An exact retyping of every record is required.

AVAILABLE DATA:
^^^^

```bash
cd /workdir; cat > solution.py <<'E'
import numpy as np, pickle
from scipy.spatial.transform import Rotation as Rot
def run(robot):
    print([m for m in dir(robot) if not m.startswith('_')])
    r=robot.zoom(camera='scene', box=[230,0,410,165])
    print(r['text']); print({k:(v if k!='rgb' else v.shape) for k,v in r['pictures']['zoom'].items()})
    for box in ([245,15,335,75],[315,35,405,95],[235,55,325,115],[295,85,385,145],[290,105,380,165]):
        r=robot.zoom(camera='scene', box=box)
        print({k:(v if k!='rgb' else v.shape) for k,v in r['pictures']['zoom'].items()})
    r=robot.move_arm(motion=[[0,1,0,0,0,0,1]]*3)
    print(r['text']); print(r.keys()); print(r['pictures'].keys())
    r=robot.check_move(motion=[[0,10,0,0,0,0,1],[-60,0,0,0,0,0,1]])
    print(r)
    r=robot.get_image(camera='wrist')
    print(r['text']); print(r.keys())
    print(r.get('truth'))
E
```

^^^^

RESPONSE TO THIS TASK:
```bash
cd /workdir; cat > solution.py <<'E'
import numpy as np, pickle
from scipy.spatial.transform import Rotation as Rot
def run(robot):
    print([m for m in dir(robot) if not m.startswith('_')])
    r=robot.zoom(camera='scene', box=[230,0,410,165])
    print(r['text']); print({k:(v if k!='rgb' else v.shape) for k,v in r['pictures']['zoom'].items()})
    for box in ([245,15,335,75],[315,35,405,95],[235,55,325,115],[295,85,385,145],[290,105,380,165]):
        r=robot.zoom(camera='scene', box=box)
        print({k:(v if k!='rgb' else v.shape) for k,v in r['pictures']['zoom'].items()})
    r=robot.move_arm(motion=[[0,1,0,0,0,0,1]]*3)
    print(r['text']); print(r.keys()); print(r['pictures'].keys())
    r=robot.check_move(motion=[[0,10,0,0,0,0,1],[-60,0,0,0,0,0,1]])
    print(r)
    r=robot.get_image(camera='wrist')
    print(r['text']); print(r.keys())
    print(r.get('truth'))
E
```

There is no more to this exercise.